The evolution of catheter ablation

Irish Cardiac Society, 71^st Annual Scientific Meeting, 1-3 October 2020

The next presenter in the Saturday morning session was Dr Ed Cronin, Associate Professor at the Lewis Katz School of Medicine at Temple University, Philadelphia, US, who addressed the meeting on the topic ‘Catheter ablation of ventricular arrhythmias’. Dr Cronin provided an overview of the history of the development of ablation in ventricular tachycardia since the first procedure in 1982, as well as case studies and highly-cited papers, which he has authored, including the global consensus document 2019 HRS/EHRA/APHRS/LAHRS Expert Consensus Statement on Catheter Ablation of Ventricular Arrhythmias.
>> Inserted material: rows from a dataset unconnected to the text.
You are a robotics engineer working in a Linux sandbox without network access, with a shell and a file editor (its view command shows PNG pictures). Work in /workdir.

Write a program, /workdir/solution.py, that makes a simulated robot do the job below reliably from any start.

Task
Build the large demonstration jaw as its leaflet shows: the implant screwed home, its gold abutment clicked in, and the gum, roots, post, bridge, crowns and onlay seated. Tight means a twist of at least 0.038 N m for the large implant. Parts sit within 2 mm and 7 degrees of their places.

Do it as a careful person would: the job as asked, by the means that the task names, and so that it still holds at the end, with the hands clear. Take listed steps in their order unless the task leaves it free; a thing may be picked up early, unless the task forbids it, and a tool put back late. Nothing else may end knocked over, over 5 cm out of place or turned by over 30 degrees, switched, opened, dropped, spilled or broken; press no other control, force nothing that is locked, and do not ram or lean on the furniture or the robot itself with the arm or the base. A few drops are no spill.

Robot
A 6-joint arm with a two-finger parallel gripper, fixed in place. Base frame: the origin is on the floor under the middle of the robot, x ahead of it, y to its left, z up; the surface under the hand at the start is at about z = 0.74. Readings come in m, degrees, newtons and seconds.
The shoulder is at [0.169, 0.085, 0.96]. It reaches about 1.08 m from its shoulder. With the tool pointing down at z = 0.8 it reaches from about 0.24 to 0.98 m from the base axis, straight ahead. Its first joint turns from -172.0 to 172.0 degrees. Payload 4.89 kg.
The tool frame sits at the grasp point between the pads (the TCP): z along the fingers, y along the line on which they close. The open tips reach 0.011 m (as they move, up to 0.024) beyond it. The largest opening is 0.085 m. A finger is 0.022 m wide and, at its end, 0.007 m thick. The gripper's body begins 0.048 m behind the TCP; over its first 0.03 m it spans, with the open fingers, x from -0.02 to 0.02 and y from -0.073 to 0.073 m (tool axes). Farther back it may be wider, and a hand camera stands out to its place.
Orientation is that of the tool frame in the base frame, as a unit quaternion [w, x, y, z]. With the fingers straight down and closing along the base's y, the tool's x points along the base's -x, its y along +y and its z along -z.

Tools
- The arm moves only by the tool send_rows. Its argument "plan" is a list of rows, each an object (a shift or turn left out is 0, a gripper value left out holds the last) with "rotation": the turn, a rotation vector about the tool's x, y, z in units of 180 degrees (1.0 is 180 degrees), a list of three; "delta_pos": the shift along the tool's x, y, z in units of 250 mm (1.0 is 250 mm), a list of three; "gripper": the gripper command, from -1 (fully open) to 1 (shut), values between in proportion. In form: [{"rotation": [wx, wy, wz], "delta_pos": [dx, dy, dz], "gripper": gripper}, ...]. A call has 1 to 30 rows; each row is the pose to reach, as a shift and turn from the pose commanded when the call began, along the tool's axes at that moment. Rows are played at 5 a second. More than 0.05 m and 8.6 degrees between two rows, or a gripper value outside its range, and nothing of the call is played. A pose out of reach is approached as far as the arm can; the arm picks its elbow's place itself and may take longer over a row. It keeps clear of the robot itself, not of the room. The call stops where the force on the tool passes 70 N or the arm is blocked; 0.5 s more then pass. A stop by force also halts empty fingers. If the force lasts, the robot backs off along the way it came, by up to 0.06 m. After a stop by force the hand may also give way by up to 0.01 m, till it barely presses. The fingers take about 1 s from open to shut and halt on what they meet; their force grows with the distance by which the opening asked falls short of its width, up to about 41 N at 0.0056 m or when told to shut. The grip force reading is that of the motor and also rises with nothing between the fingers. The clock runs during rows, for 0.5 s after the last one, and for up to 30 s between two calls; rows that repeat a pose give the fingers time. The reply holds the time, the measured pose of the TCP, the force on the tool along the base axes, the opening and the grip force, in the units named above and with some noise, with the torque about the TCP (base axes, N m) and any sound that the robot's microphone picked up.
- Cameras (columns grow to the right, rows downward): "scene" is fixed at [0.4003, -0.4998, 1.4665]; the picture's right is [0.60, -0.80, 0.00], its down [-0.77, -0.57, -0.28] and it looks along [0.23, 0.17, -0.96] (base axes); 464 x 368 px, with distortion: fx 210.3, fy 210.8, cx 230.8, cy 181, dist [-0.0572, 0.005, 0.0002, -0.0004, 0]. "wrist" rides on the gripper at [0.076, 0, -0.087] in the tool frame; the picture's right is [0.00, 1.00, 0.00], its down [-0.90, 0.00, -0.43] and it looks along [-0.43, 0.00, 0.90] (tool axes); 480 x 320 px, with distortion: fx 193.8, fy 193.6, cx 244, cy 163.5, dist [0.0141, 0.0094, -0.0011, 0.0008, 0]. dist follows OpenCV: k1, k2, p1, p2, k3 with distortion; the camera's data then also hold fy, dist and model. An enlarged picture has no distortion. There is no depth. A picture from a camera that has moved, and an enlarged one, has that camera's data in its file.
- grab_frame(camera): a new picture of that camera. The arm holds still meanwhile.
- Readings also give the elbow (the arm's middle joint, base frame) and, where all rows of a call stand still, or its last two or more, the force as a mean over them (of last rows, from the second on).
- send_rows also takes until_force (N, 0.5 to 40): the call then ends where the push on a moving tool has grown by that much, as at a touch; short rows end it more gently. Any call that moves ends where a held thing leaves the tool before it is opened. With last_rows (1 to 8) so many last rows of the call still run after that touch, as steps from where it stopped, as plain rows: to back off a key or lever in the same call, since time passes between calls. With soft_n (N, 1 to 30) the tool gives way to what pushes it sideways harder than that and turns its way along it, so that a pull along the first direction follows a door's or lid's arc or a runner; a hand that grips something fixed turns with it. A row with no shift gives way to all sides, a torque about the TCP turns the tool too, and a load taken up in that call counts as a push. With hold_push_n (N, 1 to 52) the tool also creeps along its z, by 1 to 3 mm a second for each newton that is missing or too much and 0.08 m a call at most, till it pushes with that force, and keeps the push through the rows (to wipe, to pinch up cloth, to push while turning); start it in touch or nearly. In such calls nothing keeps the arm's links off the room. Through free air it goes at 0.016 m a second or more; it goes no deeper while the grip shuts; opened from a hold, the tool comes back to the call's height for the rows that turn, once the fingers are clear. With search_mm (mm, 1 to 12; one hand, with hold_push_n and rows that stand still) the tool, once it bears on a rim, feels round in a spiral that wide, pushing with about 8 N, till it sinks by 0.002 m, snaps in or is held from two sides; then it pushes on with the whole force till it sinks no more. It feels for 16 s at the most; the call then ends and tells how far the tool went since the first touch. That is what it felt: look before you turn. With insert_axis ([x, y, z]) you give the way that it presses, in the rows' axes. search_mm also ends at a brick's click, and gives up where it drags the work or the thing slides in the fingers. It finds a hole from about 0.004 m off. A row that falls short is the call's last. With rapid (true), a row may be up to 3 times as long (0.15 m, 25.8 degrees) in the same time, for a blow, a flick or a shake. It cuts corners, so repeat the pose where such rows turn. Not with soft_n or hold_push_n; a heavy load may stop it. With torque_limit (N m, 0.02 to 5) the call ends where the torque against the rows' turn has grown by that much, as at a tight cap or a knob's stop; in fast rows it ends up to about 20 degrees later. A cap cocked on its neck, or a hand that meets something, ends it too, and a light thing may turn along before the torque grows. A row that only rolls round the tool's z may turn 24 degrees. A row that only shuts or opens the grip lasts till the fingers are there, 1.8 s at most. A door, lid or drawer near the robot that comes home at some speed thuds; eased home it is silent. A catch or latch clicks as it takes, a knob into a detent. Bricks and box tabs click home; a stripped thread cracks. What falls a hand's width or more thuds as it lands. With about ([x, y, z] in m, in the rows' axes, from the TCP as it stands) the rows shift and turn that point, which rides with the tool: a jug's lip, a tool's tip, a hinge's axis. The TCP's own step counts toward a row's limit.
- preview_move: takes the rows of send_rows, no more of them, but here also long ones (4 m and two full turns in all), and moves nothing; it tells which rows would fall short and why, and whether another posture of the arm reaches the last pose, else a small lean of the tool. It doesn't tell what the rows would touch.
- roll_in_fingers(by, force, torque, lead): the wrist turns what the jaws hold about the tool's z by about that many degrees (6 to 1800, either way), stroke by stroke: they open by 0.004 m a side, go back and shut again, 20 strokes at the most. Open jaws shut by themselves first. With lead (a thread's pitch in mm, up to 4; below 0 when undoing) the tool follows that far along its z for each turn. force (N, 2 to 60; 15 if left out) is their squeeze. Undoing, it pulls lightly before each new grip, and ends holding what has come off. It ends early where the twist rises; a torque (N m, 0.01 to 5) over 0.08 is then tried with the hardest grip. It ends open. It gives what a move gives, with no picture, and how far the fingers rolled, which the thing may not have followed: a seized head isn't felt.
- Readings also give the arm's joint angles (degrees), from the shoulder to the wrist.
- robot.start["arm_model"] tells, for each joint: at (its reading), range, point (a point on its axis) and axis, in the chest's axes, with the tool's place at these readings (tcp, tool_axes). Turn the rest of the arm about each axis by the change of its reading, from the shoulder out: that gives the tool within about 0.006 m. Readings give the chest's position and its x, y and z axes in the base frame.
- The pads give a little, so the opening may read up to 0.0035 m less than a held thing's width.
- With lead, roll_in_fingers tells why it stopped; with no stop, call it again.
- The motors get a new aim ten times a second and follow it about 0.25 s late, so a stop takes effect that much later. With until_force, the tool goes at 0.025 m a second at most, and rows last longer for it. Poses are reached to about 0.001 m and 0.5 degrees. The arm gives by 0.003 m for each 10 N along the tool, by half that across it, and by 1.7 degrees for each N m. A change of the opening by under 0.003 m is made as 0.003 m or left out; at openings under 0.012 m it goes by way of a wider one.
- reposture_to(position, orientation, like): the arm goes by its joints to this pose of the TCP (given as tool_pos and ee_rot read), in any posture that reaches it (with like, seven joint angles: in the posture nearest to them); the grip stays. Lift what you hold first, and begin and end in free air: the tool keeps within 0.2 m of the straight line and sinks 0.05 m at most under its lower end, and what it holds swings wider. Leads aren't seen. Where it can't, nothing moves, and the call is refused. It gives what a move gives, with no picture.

Dr Cronin also outlined the process of drafting a recommendation and stressed how “this process is very detailed, because every single word has to mean exactly what you want it to mean” and involves meetings, redrafting, consensus, and eventually a voting process. “It’s easy to criticise clinical documents, but it’s a lot harder to write them,” he told the meeting.

Future advances

Dr Cronin touched on potential future advances in the medium term for VT ablation. “There are two things that deserve particular mention,” he told the conference. “The first is electroporation, or pulse field ablation, which has been very exciting for atrial fibrillation. It’s a little ironic because it harkens back to DC current ablation; it is essentially the same energy, but delivered in a very different way and in a very controlled way compared to the first VT ablation 38 years ago. These catheters… were actually designed for atrial fibrillation ablation and I think it’s something we are going to be using for atrial fibrillation before too long, and routinely for pulmonary vein isolation. It’s really nicely positioned for that application because the left atrial myocardium is very thin and there are structures around it like the oesophagus that are very important and that you want to protect. Pulse field ablation can be very tissue-specific, so you can injure only cardiac tissue and not oesophageal tissue.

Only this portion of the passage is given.